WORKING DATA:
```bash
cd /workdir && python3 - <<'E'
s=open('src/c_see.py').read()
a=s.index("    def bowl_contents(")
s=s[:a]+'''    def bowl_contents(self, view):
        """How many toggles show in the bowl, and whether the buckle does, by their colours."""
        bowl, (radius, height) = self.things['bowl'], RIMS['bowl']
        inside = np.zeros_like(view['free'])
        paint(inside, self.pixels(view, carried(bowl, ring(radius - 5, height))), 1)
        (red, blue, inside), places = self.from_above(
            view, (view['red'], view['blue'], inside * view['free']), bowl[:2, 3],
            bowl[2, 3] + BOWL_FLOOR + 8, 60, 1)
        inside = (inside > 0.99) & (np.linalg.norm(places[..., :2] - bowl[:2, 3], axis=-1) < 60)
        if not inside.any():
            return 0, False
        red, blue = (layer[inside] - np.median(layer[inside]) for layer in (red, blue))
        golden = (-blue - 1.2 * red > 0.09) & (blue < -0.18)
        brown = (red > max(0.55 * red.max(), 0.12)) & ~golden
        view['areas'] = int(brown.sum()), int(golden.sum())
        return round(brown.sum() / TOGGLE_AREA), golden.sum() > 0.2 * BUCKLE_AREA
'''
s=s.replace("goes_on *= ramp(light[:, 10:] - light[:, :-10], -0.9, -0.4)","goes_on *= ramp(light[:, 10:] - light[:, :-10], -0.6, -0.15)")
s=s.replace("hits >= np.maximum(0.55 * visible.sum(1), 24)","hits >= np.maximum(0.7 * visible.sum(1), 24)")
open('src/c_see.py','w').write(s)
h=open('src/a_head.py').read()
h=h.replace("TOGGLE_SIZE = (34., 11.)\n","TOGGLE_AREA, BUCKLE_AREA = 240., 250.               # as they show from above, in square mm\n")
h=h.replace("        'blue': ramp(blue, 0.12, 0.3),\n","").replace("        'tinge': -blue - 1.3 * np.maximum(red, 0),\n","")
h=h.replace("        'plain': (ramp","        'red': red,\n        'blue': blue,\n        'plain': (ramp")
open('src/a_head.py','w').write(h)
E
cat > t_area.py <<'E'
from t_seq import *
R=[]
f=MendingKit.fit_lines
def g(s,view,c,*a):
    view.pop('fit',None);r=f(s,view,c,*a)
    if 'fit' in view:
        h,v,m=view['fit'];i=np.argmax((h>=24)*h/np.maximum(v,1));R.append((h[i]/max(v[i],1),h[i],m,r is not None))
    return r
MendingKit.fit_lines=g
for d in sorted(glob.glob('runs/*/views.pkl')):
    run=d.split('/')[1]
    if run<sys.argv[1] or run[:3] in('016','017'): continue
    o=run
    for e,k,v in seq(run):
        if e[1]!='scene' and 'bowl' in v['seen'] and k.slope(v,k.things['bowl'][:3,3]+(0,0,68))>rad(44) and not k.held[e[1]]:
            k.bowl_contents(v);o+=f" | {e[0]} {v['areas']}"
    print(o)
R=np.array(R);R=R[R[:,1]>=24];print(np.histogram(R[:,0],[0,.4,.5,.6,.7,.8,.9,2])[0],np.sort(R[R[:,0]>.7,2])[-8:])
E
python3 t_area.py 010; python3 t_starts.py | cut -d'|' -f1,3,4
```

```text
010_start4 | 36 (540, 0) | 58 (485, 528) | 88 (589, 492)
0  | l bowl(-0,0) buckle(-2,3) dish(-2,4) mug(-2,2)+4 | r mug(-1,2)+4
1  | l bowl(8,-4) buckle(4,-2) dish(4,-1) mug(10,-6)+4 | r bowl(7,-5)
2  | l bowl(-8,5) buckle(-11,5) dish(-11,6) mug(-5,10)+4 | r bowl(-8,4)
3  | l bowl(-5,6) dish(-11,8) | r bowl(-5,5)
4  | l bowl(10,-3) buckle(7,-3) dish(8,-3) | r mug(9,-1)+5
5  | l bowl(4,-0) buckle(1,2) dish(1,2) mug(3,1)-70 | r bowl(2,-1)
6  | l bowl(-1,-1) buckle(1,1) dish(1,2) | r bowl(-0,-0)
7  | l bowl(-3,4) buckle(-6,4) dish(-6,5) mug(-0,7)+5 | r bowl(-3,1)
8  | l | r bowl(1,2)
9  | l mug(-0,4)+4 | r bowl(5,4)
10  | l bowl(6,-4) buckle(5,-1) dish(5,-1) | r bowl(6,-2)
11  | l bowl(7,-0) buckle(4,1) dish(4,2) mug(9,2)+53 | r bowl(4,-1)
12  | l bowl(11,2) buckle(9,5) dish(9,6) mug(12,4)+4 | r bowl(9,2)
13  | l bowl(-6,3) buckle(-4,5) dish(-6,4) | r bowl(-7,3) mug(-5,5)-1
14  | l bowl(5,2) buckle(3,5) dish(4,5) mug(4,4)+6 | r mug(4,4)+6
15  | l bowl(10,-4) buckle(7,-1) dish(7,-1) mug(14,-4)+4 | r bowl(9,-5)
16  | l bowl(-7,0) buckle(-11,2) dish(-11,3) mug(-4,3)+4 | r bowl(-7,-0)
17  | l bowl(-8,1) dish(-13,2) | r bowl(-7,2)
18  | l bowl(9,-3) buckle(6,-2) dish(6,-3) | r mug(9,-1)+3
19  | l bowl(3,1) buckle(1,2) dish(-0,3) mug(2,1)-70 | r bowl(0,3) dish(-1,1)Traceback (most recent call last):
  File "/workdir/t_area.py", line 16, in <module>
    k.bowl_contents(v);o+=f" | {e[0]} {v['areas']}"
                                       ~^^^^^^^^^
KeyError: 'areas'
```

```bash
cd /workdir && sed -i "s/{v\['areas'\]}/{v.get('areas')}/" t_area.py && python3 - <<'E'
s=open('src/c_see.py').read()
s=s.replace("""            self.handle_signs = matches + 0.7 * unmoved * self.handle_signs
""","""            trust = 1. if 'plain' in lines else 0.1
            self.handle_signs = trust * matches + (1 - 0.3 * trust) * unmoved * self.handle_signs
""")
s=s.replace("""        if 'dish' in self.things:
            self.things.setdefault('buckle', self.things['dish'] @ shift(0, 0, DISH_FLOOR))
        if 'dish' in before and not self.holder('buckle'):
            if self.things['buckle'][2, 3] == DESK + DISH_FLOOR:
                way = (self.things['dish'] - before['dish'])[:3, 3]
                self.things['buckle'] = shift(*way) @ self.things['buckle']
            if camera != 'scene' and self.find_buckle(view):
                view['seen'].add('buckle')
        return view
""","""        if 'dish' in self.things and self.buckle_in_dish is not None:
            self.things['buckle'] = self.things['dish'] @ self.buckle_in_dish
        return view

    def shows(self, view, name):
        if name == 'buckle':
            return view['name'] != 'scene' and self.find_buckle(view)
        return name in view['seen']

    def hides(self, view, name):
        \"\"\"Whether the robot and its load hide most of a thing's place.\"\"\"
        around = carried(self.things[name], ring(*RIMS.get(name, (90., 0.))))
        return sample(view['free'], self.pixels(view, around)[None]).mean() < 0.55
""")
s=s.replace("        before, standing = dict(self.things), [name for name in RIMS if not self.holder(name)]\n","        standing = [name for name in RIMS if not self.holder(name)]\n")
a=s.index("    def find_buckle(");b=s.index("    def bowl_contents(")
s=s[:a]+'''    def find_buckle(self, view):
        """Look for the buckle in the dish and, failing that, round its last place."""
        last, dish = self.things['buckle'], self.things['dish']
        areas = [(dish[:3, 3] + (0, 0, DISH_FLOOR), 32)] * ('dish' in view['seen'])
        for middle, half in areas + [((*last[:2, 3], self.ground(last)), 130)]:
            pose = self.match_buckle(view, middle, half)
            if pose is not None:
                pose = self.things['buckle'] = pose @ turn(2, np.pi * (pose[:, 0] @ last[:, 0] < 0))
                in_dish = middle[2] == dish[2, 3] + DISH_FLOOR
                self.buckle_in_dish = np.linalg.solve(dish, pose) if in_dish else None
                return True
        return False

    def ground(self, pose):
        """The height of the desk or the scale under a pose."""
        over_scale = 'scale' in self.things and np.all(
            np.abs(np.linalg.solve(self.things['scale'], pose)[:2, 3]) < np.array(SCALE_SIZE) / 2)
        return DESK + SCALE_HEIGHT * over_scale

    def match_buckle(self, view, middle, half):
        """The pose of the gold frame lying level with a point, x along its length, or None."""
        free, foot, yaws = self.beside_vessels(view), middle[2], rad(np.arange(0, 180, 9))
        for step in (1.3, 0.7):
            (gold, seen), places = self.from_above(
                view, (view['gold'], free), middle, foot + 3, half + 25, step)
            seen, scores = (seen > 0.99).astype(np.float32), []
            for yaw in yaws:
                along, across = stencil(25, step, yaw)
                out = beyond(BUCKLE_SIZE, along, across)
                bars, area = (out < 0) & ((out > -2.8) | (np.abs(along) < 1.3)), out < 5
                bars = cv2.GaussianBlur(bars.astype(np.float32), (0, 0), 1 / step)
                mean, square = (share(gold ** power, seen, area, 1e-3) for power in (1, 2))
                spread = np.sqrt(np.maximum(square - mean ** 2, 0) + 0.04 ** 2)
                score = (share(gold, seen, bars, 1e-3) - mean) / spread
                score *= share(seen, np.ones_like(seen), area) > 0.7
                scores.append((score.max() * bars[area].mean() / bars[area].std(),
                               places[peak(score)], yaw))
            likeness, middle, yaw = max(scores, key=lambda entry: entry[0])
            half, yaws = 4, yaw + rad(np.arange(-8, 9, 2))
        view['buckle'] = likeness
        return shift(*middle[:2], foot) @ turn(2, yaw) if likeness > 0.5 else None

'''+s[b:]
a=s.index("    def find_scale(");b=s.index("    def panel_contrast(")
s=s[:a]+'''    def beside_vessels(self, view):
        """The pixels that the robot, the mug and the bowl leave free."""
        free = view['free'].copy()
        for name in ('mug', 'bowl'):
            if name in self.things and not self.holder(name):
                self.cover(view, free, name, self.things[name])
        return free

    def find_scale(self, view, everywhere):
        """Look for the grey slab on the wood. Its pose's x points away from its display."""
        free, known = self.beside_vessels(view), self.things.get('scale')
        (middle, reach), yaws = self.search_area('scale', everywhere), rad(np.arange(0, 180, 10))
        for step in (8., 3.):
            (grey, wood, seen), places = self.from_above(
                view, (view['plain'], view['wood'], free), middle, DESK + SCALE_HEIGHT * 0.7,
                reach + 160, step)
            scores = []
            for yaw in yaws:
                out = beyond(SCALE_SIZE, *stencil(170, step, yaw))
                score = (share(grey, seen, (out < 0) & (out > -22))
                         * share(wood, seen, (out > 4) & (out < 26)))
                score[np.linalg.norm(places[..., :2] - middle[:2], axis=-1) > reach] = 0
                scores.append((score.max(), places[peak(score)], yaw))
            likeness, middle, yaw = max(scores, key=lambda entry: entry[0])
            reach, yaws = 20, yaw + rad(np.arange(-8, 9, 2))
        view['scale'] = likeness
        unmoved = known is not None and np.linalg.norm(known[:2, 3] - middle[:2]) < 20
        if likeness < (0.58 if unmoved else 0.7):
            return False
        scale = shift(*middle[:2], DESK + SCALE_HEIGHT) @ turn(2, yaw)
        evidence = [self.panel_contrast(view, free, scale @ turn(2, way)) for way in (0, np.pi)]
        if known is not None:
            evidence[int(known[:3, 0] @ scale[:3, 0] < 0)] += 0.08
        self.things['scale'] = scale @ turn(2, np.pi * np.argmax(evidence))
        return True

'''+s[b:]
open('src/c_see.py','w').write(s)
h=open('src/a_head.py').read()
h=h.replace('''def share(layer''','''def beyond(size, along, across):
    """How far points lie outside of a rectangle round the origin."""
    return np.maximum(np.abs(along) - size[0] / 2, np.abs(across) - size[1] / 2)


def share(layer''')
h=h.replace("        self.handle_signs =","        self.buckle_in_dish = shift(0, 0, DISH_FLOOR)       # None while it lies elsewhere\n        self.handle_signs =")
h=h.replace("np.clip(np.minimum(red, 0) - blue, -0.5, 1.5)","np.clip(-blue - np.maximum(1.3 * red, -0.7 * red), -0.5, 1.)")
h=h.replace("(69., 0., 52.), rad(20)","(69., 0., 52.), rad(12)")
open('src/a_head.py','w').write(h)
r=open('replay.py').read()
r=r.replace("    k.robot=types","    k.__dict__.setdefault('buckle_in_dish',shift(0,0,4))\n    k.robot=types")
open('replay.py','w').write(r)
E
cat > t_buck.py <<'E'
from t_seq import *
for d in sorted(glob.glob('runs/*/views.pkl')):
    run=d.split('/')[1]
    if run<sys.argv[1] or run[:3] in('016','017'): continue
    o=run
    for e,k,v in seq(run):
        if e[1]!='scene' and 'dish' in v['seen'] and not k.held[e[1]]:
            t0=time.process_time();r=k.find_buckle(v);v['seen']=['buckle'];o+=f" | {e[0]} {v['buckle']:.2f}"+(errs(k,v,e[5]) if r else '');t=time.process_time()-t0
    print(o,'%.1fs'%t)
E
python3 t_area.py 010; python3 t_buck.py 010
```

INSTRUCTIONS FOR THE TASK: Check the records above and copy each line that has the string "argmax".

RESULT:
        h,v,m=view['fit'];i=np.argmax((h>=24)*h/np.maximum(v,1));R.append((h[i]/max(v[i],1),h[i],m,r is not None))
        self.things['scale'] = scale @ turn(2, np.pi * np.argmax(evidence))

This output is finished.